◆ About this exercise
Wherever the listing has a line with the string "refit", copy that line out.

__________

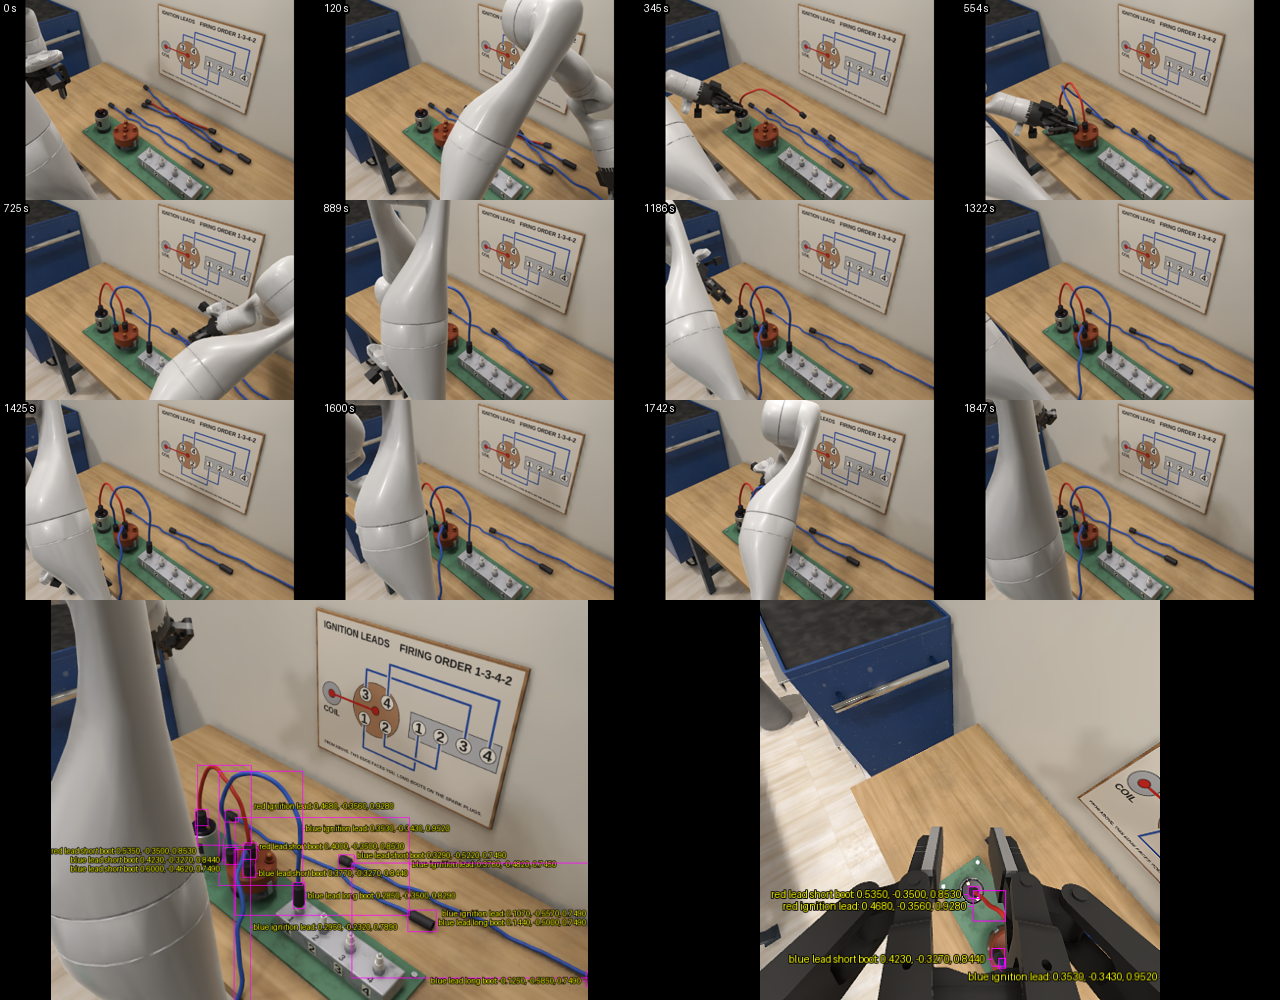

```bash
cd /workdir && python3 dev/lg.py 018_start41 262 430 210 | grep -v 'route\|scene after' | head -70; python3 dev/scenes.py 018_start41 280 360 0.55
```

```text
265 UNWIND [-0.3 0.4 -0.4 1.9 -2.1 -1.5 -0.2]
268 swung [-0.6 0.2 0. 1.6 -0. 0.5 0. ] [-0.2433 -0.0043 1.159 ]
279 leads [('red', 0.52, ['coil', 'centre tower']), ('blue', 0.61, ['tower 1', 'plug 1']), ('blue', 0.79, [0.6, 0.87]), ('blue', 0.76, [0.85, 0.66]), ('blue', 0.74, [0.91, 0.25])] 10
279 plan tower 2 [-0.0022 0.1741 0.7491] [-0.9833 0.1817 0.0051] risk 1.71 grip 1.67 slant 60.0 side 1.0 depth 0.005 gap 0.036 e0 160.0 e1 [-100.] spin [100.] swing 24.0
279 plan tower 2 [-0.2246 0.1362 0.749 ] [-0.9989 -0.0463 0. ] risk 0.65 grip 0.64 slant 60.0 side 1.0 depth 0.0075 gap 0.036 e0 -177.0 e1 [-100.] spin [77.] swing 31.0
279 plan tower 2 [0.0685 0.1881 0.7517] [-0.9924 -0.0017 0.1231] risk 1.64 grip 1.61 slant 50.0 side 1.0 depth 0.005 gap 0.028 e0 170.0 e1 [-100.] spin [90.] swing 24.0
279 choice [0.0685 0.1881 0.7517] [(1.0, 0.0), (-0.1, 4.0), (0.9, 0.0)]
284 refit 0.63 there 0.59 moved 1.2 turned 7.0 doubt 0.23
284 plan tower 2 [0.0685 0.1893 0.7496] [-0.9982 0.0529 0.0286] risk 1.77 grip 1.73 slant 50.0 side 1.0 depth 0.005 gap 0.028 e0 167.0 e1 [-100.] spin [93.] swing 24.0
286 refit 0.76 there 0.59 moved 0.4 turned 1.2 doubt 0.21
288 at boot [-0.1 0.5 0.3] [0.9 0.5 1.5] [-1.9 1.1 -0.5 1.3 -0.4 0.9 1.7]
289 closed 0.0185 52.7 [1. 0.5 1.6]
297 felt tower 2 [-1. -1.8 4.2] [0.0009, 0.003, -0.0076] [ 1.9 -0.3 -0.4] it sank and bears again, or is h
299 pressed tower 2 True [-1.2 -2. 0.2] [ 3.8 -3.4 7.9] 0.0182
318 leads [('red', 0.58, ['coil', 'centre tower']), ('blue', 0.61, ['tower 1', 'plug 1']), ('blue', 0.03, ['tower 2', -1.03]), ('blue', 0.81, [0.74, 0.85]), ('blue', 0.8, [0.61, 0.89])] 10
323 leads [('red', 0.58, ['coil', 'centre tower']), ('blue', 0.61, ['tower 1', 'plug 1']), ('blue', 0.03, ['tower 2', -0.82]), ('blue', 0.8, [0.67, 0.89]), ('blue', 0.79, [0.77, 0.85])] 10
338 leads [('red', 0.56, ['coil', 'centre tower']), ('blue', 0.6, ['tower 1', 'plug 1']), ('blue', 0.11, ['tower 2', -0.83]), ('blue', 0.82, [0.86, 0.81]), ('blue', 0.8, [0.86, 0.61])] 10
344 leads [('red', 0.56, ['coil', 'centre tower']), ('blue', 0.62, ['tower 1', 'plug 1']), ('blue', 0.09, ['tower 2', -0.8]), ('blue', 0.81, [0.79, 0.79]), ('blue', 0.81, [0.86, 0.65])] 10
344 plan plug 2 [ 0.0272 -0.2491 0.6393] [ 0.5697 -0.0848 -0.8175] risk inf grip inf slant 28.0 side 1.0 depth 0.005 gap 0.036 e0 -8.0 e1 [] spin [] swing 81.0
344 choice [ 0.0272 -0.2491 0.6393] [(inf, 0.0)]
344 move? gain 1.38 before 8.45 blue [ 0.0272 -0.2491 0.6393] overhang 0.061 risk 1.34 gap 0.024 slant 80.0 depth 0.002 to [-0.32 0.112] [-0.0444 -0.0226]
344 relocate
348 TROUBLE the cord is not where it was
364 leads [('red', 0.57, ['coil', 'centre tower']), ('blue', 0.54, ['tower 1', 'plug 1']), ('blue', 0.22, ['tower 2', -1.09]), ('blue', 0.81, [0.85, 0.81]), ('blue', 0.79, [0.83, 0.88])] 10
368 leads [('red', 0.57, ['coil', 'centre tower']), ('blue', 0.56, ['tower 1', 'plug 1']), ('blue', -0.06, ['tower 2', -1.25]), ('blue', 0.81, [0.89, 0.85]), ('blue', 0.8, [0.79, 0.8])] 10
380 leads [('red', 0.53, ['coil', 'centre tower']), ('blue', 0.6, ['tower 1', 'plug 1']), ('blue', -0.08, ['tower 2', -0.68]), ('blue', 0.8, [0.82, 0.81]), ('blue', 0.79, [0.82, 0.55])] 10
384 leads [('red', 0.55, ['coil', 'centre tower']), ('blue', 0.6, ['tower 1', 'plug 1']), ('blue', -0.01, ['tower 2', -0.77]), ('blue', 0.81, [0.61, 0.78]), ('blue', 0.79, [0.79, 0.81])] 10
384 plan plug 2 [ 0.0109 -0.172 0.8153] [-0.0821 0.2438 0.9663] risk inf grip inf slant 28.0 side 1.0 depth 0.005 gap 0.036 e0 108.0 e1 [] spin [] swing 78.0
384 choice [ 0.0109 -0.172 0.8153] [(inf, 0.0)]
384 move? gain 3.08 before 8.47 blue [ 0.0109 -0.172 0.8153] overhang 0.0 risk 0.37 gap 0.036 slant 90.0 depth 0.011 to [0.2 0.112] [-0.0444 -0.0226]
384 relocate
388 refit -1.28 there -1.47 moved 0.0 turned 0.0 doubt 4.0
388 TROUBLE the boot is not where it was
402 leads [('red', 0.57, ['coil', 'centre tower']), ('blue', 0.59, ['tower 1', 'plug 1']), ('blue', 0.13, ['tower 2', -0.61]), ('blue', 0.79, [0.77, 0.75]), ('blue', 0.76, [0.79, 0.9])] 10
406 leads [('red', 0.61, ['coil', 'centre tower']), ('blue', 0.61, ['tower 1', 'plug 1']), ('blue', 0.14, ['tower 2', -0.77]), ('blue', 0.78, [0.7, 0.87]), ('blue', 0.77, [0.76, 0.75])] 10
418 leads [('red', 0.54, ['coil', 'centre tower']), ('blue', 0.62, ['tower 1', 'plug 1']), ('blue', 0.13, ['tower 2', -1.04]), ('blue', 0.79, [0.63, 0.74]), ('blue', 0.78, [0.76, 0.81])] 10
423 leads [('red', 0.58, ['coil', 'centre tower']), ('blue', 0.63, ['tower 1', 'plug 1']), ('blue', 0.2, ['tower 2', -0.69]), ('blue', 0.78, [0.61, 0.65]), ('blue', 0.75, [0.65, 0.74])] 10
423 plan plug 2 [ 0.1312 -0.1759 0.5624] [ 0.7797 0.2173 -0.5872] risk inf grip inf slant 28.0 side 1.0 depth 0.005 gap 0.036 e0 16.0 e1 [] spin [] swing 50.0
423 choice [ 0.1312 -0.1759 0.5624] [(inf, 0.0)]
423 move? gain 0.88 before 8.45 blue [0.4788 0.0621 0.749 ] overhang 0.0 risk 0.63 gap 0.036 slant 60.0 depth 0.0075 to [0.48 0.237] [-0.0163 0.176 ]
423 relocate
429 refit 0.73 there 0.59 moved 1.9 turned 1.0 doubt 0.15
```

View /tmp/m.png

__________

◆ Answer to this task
284 refit 0.63 there 0.59 moved 1.2 turned 7.0 doubt 0.23
286 refit 0.76 there 0.59 moved 0.4 turned 1.2 doubt 0.21
388 refit -1.28 there -1.47 moved 0.0 turned 0.0 doubt 4.0
429 refit 0.73 there 0.59 moved 1.9 turned 1.0 doubt 0.15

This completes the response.